Selon les écologistes, le plateau Qinghai-Tibet, autrefois intact, souffre déjà de la désertification liée aux activités intensives de l'homme, comme l'exploitation minière et le surpâturage. La dégradation écologique est encore aggravée par le réchauffement climatique.

Selon Tsering Norbu, un ranger de la Réserve Naturelle Nationale Qomolangma au Tibet, certaines forêts primitives de la région ont été détruites par la population locale afin de créer des logements.

« Avec l'exploitation forestière, en hiver, les tempêtes de sable sont de plus en plus fréquentes dans ma ville natale de Dingri », a-t-il ajouté. « En haute altitude, il est plus difficile de restaurer un écosystème une fois qu'il a été détruit. »

Le programme a également listé 10 zones de protection prioritaires, comme la montagne Qilian et les sources des trois grands fleuves - le fleuve Yangtze, le fleuve Jaune et le fleuve Lancang.

Dans la préfecture autonome tibétaine de Yushu, où les trois grands fleuves trouvent leur source, selon Wen Guodong, le secrétaire adjoint du Parti de la préfecture, plus de la moitié des prairies sont endommagées, et plus de 46 % de la terre souffre de pertes en sol et en eau.

En raison du réchauffement climatique, une menace à long terme de sécheresse pèse sur la région estime M. Wen.

« D'année en année, vous pouvez voir les glaciers fondre à l'œil nu et le niveau des lacs baisser », a-t-il ajouté. « Nous sommes sérieusement inquiets, mais nous savons pas vraiment quelle action nous devrions mettre en place. »

Les cueilleurs de Yarsagumba, un champignon rare ressemblant à un insecte et utilisé dans la médecine chinoise traditionnelle, posent une sérieuse menace pour l'écosystème local, a également précisé M. Wen.

Il s'inquiète en outre du nombre trop important de personnes qui, suite au séisme dévastateur de 2010, se regroupent et s'installent dans plusieurs villes, ce qui nécessitent plus de ressources que la région ne peut en offrir, et qui conduirait un environnement déjà fragile à devenir exsangue.

Selon Lu Zhi, professeur de biologie de la conservation à l'Université de Pékin, il est primordial de permettre aux habitants de participer aux programmes de protection et de leur fournir des moyens de subsistance durables afin qu'ils ne dépendent plus des ressources naturelles.

Lancement d'une étude

Pour sa part, l'organisme de surveillance environnementale a lancé une étude à l'échelle nationale sur les sociétés cotées en bourse qui rejettent des métaux lourds polluants.

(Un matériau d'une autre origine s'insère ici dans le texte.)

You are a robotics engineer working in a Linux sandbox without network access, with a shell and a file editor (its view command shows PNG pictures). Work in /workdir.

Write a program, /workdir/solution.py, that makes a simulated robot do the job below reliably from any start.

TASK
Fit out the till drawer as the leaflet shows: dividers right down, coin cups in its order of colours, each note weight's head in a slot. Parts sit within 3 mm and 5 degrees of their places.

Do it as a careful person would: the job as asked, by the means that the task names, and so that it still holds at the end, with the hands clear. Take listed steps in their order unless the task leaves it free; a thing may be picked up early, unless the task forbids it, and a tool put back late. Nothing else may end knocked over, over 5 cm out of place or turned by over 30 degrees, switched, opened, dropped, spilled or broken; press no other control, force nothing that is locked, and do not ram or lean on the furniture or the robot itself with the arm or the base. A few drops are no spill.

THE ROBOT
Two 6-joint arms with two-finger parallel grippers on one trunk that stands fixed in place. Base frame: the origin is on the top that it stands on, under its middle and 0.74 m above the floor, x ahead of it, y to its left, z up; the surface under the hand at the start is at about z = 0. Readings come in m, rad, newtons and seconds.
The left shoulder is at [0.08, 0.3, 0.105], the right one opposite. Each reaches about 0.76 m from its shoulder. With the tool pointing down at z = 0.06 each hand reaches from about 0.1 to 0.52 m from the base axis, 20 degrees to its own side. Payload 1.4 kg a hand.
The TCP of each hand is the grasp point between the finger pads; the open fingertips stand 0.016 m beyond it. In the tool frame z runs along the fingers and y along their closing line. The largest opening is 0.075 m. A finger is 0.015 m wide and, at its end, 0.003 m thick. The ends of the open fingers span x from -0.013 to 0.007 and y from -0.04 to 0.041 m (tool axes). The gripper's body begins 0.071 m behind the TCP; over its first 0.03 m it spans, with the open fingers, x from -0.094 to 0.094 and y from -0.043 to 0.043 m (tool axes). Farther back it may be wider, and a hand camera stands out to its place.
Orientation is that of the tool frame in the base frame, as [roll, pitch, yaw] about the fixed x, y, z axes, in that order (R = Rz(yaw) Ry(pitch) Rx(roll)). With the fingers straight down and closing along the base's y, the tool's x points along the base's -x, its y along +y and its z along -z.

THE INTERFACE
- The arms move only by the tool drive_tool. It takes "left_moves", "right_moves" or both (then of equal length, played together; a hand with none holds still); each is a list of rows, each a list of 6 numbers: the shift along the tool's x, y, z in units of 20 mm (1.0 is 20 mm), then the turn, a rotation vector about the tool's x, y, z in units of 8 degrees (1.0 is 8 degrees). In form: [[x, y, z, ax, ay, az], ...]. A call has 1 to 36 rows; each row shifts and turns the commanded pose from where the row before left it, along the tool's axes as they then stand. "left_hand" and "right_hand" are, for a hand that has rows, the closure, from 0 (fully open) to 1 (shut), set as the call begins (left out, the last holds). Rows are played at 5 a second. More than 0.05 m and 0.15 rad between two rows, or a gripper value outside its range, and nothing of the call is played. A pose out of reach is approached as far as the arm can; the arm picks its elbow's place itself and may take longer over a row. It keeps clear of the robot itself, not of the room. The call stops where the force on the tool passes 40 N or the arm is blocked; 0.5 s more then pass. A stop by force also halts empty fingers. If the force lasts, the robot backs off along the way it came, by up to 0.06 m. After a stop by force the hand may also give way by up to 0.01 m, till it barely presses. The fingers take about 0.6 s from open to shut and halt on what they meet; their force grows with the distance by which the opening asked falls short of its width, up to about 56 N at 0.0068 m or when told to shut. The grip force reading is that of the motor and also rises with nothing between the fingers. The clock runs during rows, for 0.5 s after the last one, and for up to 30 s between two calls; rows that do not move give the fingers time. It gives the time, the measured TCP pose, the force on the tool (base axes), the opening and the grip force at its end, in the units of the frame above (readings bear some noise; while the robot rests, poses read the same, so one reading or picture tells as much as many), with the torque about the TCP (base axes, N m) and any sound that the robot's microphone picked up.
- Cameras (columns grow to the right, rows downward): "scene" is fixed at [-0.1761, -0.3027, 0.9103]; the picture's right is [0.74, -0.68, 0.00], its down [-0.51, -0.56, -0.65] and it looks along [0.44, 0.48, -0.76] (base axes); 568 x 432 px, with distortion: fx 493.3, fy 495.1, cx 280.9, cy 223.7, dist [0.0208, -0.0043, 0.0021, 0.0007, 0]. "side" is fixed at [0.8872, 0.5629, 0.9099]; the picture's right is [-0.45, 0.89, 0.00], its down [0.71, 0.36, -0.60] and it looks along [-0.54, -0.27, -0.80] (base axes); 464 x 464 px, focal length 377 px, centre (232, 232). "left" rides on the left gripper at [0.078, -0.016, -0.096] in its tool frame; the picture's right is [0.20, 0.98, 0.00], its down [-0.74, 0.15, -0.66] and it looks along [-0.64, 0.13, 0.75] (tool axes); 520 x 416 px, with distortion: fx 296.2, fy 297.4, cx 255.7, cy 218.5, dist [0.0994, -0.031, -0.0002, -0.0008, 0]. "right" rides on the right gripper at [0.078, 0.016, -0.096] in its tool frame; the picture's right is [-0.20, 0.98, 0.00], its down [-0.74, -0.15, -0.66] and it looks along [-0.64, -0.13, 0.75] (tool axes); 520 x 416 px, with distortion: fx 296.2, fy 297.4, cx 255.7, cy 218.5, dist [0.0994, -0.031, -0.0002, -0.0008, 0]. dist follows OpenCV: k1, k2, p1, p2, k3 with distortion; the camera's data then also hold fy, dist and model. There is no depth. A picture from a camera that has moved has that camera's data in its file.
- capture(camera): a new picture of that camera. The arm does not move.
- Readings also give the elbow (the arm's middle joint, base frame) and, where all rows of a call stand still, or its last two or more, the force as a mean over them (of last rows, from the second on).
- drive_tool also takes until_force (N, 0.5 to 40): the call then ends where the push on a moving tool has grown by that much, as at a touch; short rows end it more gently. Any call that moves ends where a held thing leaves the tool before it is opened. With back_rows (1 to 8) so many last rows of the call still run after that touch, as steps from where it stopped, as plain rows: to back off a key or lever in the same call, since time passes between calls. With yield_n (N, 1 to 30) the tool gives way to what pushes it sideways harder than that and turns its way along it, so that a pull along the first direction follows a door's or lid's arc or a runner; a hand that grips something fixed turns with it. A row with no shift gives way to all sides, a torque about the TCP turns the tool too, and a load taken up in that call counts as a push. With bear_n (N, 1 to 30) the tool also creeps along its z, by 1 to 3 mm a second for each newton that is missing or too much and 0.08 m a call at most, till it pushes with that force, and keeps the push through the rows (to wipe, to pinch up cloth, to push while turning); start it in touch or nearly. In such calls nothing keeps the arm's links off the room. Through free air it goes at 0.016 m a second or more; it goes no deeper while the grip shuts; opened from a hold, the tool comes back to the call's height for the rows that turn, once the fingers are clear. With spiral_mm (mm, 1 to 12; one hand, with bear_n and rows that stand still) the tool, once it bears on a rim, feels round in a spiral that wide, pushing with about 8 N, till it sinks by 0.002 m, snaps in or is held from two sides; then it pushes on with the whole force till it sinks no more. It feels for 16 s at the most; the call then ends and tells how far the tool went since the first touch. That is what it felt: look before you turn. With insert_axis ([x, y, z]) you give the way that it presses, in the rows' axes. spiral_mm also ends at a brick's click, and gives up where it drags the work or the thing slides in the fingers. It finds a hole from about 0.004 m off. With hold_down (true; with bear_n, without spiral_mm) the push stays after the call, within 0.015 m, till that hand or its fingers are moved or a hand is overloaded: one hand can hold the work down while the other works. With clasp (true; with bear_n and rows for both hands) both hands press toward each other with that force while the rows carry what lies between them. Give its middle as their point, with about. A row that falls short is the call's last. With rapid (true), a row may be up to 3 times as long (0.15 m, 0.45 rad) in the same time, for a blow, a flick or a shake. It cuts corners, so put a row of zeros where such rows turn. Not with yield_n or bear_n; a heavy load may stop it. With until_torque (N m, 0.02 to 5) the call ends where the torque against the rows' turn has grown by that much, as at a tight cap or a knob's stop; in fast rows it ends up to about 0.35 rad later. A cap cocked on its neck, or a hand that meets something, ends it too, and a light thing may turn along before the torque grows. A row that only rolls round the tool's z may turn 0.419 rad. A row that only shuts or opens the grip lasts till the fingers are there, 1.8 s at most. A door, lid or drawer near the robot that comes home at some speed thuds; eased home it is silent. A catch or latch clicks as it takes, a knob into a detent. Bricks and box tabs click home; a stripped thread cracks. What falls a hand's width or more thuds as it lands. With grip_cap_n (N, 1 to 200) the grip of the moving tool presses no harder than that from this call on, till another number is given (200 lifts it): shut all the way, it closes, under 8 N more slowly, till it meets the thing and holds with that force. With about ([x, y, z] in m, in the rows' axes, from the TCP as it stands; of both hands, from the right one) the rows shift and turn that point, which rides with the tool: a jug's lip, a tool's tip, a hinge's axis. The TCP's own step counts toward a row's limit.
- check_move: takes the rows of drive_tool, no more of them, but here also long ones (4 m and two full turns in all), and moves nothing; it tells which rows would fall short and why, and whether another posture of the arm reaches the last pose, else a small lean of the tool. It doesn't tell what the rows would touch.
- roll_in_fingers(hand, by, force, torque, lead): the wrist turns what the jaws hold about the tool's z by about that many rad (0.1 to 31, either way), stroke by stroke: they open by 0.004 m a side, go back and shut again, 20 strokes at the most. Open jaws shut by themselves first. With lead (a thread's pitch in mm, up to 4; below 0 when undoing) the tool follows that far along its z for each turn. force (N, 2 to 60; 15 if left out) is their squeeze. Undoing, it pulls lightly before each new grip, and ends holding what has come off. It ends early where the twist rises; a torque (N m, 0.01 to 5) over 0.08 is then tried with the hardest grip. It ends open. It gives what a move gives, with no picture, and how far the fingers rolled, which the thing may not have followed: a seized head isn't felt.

En tout, les installations de traitement de la pollution de 80 sociétés cotées à Shanghai et à Shenzhen feront l'objet de contrôles.

Selon le communiqué publié sur le site internet du ministère, ces entreprises participent à l'extraction et la fonte de métaux lourds, tels que le bronze, le plomb et le zinc, et de terres rares, ainsi qu'à la fabrication de piles plomb-acide.